The collaboration platforms, meanwhile, have welcomed the partnership because they have found that many businesses have disabled some functionality by default for their employees, out of concerns about security, risk and compliance issues, Redmond said. For businesses that use Theta Lake, much of that functionality can be turned back on, he said.

In many ways, the company is much further ahead than it expected to be at this point, pre-pandemic.
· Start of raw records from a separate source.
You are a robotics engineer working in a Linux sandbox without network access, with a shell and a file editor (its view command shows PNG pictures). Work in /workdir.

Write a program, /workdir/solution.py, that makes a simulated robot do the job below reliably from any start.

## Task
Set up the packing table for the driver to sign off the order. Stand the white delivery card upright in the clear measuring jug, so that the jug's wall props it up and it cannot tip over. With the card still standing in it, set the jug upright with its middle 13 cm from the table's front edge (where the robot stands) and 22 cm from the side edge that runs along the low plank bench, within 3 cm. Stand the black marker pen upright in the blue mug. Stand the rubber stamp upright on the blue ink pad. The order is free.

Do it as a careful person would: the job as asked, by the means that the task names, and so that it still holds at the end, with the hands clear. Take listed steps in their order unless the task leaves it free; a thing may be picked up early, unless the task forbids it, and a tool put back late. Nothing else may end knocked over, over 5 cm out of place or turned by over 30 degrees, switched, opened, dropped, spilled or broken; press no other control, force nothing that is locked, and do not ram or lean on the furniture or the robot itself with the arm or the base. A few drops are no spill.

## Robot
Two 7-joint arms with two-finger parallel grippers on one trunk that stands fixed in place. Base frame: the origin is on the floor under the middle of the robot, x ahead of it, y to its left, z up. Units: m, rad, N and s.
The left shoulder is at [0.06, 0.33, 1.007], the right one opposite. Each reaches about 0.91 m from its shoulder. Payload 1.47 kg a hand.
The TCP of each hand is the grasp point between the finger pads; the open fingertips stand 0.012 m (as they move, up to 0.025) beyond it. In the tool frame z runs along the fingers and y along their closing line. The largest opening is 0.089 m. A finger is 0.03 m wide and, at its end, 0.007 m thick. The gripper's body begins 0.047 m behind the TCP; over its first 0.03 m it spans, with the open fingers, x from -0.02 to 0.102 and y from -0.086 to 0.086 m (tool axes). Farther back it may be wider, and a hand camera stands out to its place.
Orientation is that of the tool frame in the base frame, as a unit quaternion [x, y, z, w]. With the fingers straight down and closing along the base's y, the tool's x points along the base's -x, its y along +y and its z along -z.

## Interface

“We built this company and this technology with a vision that this would come to the forefront — these [communications] channels would become prevalent and dominant in many ways — by 2025,” Redmond said. “We didn’t anticipate the pandemic jumping into the middle of it, and driving the adoption wave very, very quickly.”

Businesses are now waking up to the fact that in this digital workplace, “there are all these same risks that we used to have in all these other channels,” he said. “And so they’re asking, ‘What are we doing about them?’ And that’s the question that I think most folks haven’t answered.”